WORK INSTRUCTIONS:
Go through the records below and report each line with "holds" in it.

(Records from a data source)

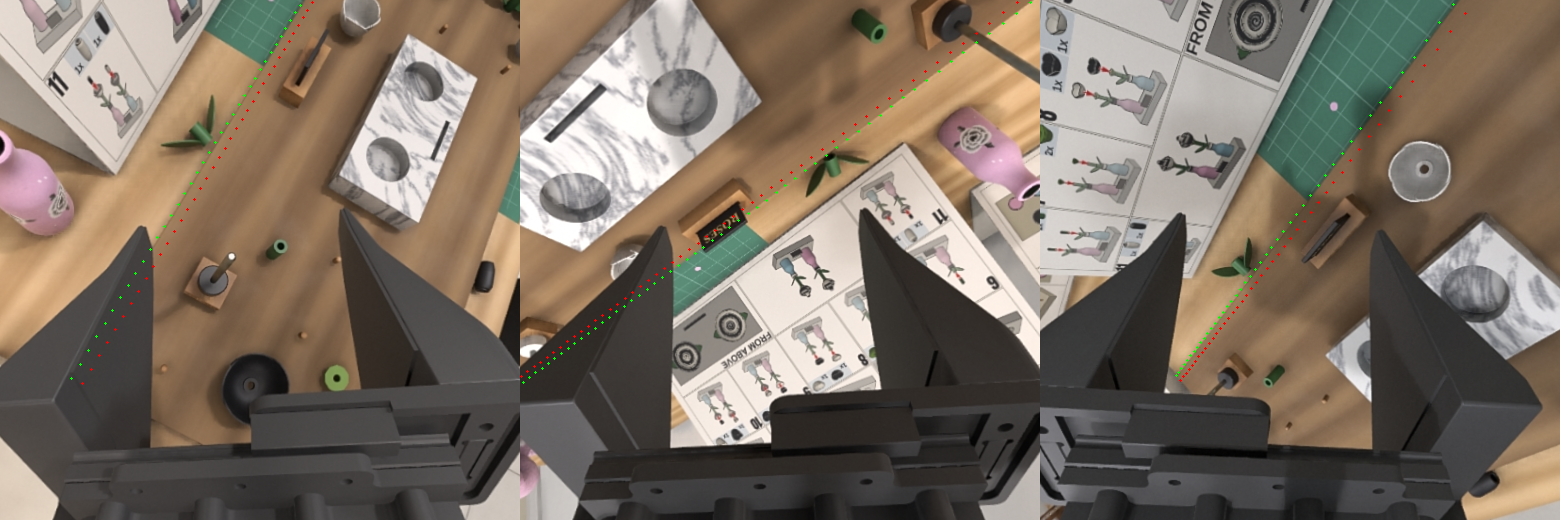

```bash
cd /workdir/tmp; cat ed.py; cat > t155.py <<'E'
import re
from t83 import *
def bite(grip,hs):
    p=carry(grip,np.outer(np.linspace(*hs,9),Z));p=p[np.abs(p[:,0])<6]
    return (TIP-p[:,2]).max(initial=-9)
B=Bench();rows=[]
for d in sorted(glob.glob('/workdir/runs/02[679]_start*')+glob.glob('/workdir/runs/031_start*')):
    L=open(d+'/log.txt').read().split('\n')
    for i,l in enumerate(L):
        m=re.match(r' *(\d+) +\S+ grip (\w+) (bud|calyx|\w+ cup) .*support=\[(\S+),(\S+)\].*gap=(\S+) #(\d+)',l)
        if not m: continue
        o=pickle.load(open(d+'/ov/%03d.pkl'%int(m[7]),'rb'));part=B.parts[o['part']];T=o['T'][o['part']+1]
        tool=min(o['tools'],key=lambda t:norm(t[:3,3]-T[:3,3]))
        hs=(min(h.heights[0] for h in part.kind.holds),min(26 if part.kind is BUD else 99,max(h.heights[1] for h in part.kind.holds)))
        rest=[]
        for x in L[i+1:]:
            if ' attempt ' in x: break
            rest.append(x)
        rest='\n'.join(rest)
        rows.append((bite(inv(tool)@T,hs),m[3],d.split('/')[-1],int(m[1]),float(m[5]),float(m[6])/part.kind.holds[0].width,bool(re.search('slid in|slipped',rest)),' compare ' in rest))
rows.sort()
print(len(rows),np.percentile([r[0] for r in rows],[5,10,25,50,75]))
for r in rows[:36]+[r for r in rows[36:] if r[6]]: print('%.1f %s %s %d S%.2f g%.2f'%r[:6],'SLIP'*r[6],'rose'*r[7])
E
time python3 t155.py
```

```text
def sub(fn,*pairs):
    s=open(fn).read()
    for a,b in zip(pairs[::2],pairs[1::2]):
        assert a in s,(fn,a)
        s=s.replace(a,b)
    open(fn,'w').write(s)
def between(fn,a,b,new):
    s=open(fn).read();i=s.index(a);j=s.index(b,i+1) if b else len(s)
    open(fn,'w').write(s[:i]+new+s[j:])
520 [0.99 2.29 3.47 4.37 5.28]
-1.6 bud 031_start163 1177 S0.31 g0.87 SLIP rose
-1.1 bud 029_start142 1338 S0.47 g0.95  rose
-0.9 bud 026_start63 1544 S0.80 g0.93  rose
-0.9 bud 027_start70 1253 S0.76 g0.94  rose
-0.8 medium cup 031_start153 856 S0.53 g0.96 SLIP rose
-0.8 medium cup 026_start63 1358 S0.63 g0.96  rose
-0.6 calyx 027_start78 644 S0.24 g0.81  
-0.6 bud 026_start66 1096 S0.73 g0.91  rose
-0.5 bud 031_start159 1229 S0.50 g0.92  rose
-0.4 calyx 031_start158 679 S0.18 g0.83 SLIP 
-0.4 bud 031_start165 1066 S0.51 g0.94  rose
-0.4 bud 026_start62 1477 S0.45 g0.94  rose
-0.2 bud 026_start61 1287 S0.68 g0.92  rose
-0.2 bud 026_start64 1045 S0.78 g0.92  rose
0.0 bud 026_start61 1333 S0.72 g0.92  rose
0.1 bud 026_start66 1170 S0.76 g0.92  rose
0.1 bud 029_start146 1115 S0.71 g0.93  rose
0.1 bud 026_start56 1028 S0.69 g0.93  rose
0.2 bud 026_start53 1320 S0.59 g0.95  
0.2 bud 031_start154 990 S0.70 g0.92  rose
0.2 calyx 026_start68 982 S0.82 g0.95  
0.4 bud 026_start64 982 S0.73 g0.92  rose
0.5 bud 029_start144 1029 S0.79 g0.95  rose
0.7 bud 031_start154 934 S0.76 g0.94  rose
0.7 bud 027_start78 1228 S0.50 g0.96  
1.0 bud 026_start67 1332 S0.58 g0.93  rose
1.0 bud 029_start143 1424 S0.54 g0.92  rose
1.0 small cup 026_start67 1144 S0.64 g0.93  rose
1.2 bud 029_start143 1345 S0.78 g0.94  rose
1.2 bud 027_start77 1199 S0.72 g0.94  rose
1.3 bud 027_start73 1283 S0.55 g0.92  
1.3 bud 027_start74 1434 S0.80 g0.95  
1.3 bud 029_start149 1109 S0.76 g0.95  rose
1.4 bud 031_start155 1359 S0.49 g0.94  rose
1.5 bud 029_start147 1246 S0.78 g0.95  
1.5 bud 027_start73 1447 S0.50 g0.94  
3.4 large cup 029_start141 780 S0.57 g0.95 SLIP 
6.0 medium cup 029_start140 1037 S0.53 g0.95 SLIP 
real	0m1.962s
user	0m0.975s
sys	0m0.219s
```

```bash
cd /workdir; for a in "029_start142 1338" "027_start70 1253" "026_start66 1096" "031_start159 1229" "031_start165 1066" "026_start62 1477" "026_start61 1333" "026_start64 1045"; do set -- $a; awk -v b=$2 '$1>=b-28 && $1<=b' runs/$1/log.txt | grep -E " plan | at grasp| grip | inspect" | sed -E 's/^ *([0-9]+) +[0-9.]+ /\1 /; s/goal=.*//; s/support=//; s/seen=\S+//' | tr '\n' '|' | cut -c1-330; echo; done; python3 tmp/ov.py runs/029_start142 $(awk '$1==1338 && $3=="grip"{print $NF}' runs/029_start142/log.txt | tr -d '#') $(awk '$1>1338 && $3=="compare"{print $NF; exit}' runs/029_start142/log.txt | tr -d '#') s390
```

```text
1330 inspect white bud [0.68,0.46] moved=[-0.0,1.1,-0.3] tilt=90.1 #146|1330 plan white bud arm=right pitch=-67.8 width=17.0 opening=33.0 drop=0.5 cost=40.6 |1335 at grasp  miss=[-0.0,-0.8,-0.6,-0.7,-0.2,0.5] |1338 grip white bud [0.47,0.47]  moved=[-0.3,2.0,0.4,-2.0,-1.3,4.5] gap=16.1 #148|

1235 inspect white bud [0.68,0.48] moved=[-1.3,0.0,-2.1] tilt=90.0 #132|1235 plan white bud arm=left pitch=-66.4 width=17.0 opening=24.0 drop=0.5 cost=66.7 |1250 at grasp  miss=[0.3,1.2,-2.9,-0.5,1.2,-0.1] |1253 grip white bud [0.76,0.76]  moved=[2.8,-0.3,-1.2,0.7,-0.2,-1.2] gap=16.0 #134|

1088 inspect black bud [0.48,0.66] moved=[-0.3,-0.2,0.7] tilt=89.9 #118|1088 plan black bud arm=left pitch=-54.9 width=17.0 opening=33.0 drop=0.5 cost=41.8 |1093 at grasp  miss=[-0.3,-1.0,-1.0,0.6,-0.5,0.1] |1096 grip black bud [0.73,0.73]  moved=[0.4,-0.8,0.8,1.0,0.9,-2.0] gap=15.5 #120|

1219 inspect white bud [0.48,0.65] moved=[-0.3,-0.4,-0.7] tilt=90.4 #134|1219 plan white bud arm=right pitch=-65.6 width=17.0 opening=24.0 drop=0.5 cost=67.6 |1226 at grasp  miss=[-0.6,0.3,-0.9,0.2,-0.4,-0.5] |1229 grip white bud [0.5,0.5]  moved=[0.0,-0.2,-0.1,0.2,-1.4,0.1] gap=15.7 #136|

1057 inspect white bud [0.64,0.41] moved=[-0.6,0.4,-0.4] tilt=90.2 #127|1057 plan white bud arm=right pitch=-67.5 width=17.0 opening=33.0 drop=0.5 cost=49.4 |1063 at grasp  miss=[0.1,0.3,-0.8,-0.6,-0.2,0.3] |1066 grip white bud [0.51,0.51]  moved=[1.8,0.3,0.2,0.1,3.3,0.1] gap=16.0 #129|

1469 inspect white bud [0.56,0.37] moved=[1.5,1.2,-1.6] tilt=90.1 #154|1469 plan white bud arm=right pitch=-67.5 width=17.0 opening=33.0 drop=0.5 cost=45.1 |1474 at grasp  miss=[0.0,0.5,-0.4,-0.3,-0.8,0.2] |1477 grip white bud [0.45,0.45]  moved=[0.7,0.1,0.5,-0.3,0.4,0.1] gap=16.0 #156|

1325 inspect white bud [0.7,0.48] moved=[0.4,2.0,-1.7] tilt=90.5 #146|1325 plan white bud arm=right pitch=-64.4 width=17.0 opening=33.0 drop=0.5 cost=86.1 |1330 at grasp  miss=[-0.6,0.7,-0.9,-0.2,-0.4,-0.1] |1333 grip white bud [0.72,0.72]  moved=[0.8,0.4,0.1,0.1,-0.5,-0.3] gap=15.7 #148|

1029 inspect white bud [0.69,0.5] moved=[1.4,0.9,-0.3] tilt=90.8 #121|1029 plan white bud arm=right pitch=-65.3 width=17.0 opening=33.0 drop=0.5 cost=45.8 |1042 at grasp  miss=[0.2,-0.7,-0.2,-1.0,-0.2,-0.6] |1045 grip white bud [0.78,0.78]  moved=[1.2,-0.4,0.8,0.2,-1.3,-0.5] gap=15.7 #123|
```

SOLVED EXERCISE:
        hs=(min(h.heights[0] for h in part.kind.holds),min(26 if part.kind is BUD else 99,max(h.heights[1] for h in part.kind.holds)))
        rows.append((bite(inv(tool)@T,hs),m[3],d.split('/')[-1],int(m[1]),float(m[5]),float(m[6])/part.kind.holds[0].width,bool(re.search('slid in|slipped',rest)),' compare ' in rest))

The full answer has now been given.